In each instance, the PCAOB rejected this explanation, saying, “Respondent’s reliance on the MOU was not a valid justification for refusing to provide [documents or testimony] in a Board investigation.” Both orders went on to state the following:
- The 2013 MOU “sets forth the [parties’] intent with regard to mutual assistance and the exchange of information for the purpose of enforcing and securing compliance with the respective Laws and [r]egulations of [the parties’] jurisdictions ….” At the same time, the MOU states that it is “not intended to create legally binding obligations or … supersede domestic laws” of the parties. By its unequivocal terms the MOU affords Respondent no legal rights.
The order regarding Crowe Horwath (HK) concluded, “Rather, the 2013 MOU is strictly a non-binding agreement between the signing parties.”
It is unclear from the orders whether the PCAOB in fact requested assistance from the CSRC or Ministry of Finance under the MOU and was rebuffed.
These orders highlight the dilemma facing Hong Kong-based accounting firms that are registered with the PCAOB. Charles Chan, managing director of Crowe Horwath (HK), stated, “In such a very complicated scenario, we are trapped between two big concrete walls – one is the PCAOB, and the other is MOF.” Claudius B. Modesti, Director of PCAOB Enforcement and Investigations, stated, “Regardless of their location, the PCAOB is prepared to bring disciplinary proceedings against registered audit firms that fail to comply with their obligations under U.S. law to provide information requested by the PCAOB. These firms are gatekeepers to protect investors in U.S. capital markets.”
As this battle of wills continues without a government-to-government resolution, additional accounting firms could be caught in the cross-hairs, creating issues for companies with Chinese business interests that wish to trade their stock on US exchanges.

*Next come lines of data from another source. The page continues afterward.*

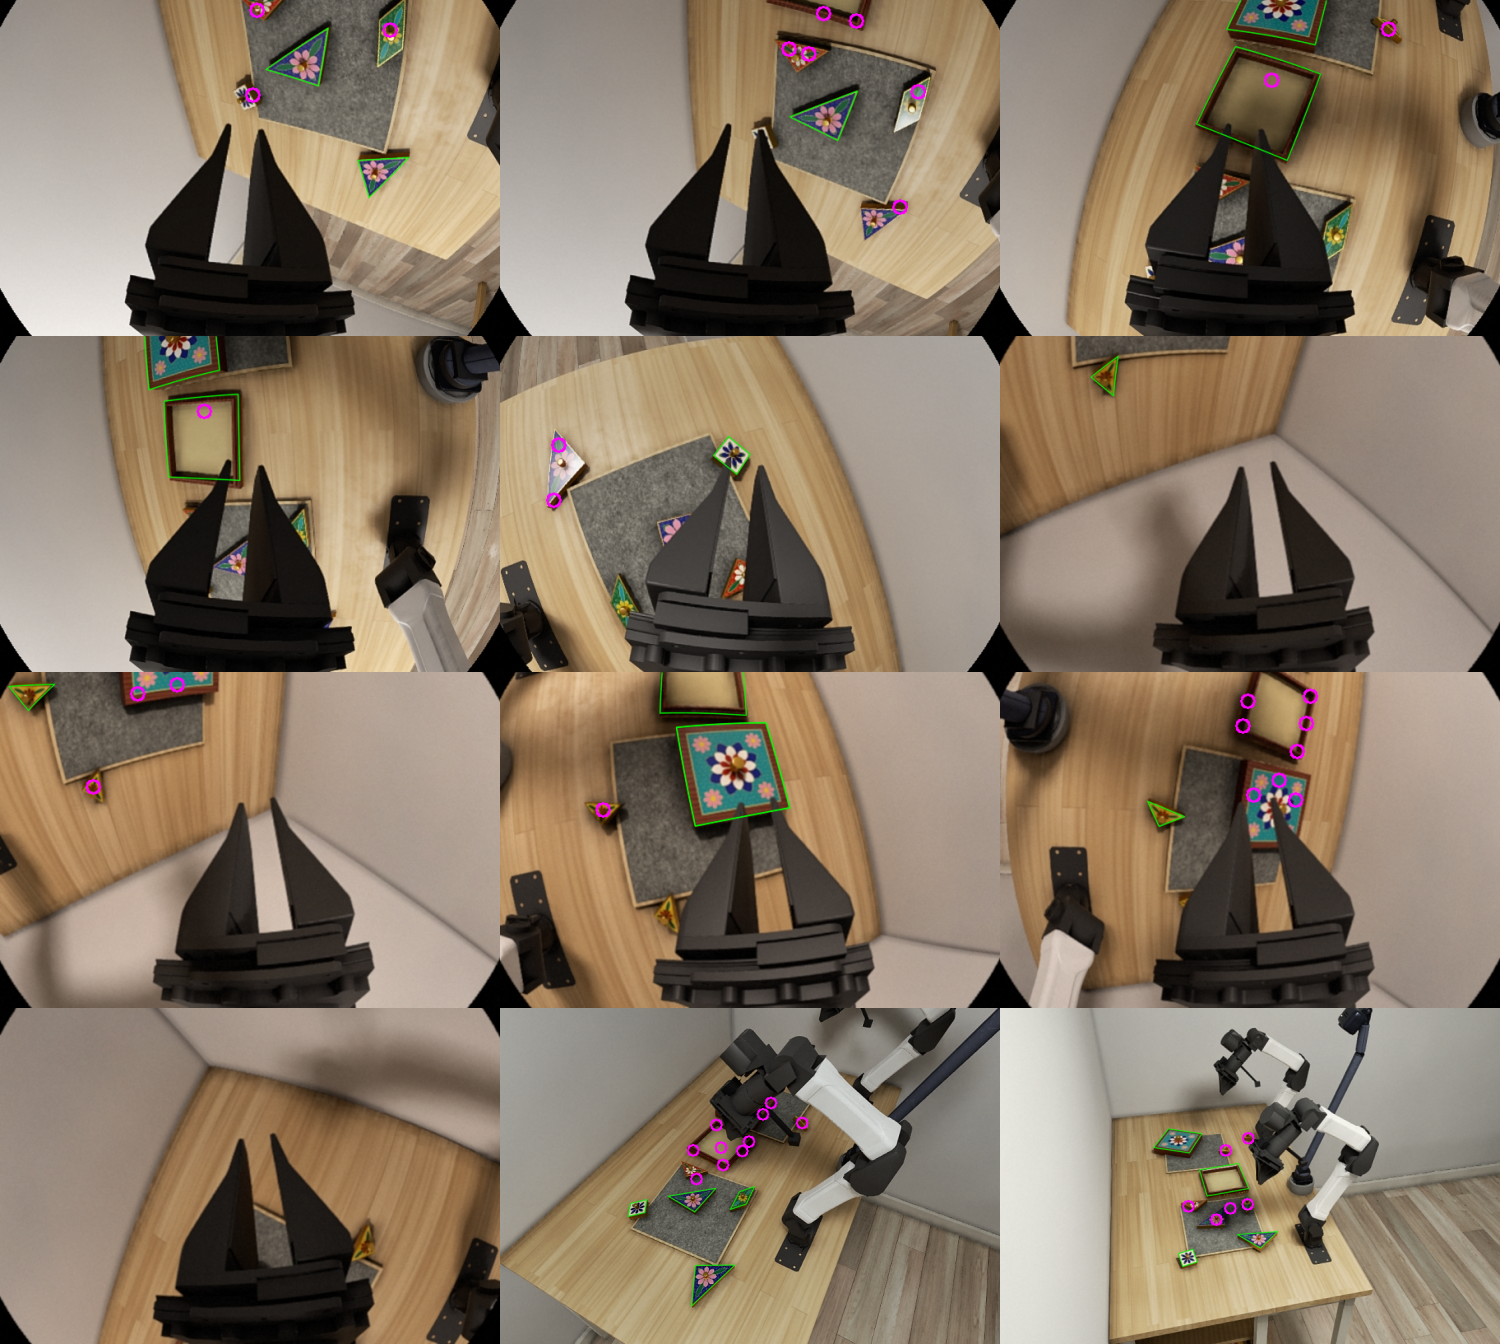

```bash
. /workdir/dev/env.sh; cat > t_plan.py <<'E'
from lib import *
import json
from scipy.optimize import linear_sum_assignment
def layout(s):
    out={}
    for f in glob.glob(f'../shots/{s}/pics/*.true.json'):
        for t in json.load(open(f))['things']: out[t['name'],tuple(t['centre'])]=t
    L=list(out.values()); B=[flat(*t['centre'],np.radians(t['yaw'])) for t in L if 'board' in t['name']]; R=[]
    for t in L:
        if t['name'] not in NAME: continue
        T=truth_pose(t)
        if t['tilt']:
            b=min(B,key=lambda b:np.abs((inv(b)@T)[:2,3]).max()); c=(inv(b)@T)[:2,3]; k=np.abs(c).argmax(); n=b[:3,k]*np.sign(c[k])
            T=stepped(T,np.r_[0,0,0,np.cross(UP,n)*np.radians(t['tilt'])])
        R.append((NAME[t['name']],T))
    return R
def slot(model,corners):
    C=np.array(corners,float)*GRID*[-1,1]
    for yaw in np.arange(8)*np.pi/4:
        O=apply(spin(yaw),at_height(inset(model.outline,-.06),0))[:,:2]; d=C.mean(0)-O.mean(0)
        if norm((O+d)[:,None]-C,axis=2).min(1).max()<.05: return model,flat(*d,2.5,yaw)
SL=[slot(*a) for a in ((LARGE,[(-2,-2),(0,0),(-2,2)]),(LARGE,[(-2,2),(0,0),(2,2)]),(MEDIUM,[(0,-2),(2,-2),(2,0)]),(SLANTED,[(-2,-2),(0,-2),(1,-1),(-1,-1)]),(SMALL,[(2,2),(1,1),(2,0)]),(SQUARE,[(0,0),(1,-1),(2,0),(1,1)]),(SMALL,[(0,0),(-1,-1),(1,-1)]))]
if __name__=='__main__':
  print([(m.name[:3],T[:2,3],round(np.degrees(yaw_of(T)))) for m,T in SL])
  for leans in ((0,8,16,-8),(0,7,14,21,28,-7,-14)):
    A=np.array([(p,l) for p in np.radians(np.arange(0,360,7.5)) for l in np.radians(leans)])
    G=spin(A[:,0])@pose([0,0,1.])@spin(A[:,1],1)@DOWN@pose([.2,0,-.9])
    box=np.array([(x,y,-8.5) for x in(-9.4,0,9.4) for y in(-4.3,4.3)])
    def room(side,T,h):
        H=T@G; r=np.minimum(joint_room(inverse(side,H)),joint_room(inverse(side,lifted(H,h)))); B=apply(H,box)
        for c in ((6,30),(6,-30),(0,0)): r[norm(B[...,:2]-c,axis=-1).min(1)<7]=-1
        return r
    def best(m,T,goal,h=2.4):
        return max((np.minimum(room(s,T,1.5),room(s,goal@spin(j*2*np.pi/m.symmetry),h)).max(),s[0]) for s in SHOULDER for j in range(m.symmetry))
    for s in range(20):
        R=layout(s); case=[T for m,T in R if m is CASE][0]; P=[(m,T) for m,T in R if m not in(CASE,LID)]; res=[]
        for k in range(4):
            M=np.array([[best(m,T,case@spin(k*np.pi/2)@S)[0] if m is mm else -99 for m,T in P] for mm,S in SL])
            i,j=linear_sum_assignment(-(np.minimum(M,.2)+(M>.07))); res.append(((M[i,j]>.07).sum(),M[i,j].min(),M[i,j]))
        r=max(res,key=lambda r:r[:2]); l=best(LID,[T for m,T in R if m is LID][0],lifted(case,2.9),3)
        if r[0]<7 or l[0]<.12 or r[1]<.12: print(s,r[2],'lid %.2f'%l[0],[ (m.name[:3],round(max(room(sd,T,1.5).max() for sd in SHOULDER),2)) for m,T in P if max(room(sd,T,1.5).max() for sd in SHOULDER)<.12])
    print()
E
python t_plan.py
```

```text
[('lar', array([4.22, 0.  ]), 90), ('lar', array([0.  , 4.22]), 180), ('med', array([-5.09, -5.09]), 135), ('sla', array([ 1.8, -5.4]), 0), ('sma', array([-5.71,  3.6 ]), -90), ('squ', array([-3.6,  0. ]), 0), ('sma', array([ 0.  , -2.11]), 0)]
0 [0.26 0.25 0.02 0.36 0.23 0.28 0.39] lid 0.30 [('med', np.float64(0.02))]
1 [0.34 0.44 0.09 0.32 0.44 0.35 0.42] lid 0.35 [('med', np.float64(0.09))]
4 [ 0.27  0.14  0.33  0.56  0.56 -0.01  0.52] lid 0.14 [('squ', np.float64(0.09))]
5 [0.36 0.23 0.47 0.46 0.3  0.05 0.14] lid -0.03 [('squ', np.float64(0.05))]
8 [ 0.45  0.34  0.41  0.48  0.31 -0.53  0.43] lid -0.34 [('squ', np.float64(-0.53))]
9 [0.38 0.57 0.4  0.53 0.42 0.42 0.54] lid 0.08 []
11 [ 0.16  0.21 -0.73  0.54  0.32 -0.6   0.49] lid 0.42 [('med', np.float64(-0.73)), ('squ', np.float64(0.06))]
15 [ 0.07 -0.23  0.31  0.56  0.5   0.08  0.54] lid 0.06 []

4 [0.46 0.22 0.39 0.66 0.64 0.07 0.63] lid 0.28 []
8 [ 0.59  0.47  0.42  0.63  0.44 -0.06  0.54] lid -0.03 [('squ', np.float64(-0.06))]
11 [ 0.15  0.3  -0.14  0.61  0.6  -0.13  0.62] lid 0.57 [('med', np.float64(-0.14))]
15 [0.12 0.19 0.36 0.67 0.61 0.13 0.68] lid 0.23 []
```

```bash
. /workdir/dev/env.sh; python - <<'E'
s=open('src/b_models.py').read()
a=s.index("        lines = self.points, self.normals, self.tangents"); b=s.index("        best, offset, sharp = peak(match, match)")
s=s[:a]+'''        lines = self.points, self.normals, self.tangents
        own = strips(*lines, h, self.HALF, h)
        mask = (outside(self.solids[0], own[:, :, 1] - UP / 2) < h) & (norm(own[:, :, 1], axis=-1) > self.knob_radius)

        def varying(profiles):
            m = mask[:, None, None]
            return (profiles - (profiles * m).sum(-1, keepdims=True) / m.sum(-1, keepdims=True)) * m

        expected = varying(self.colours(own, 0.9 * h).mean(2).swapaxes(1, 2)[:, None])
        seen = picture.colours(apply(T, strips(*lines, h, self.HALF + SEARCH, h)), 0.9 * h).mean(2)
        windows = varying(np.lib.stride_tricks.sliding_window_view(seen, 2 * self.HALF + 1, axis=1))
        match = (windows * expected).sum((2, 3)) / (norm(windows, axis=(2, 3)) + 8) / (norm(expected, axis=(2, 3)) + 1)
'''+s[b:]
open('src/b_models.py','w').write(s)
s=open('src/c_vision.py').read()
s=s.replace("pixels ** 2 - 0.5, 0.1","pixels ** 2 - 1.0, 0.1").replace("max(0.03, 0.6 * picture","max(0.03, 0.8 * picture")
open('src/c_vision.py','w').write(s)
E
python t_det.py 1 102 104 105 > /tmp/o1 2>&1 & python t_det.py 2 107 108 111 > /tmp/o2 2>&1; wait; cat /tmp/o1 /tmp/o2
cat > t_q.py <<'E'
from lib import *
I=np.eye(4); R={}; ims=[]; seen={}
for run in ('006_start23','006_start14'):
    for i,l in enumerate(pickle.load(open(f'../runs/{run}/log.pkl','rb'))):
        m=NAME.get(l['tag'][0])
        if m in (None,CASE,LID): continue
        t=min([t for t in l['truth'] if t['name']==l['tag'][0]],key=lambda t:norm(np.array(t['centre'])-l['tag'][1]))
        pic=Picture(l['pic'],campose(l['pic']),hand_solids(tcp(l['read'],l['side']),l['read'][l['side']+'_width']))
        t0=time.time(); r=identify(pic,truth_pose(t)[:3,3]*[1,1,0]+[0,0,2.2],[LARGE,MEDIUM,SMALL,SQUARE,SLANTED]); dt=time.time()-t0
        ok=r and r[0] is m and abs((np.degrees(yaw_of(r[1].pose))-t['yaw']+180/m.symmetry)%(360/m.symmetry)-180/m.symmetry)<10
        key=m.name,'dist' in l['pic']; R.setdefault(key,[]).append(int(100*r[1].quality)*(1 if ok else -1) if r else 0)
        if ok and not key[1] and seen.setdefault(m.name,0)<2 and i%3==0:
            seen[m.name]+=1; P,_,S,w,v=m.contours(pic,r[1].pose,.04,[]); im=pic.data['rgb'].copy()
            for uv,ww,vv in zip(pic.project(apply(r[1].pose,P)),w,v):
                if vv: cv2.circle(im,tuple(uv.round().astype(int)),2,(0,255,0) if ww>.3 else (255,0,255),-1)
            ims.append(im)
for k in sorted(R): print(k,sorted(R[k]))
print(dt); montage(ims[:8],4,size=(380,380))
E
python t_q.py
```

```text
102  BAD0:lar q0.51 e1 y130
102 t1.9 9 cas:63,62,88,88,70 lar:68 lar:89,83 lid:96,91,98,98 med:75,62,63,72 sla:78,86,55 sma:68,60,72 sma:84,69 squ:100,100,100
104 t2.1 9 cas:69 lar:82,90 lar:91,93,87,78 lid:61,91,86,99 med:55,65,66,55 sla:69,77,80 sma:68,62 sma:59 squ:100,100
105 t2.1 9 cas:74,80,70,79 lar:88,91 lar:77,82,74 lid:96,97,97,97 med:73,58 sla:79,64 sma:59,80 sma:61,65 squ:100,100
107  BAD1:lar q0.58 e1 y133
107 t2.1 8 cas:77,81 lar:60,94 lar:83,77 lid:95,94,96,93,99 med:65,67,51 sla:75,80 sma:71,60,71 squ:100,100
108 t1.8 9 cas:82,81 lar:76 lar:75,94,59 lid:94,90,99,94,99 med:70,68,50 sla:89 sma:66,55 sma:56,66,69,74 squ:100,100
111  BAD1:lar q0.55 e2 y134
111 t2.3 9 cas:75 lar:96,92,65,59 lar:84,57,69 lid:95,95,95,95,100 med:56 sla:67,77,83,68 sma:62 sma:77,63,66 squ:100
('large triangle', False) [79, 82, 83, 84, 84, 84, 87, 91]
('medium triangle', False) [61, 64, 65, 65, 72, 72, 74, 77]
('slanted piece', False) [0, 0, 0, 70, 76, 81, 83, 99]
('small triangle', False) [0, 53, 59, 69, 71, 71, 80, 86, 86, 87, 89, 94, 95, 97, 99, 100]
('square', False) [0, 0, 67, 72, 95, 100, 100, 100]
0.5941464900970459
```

While Singapore does not have an equivalent to the Sarbanes-Oxley Act 2002, there are currently 21 firms in Singapore registered with the PCAOB. Furthermore, PCAOB and the Accounting and Corporate Regulatory Authority in Singapore (“ACRA”) have since 2008 agreed to cooperate in the oversight of audit firms that fall within the jurisdiction of both the PCAOB and the ACRA. For these firms, this serves as a timely reminder to cooperate with any investigations or requests by PCAOB. Failure to do so could otherwise lead to severe sanctions being levelled against the offending firm.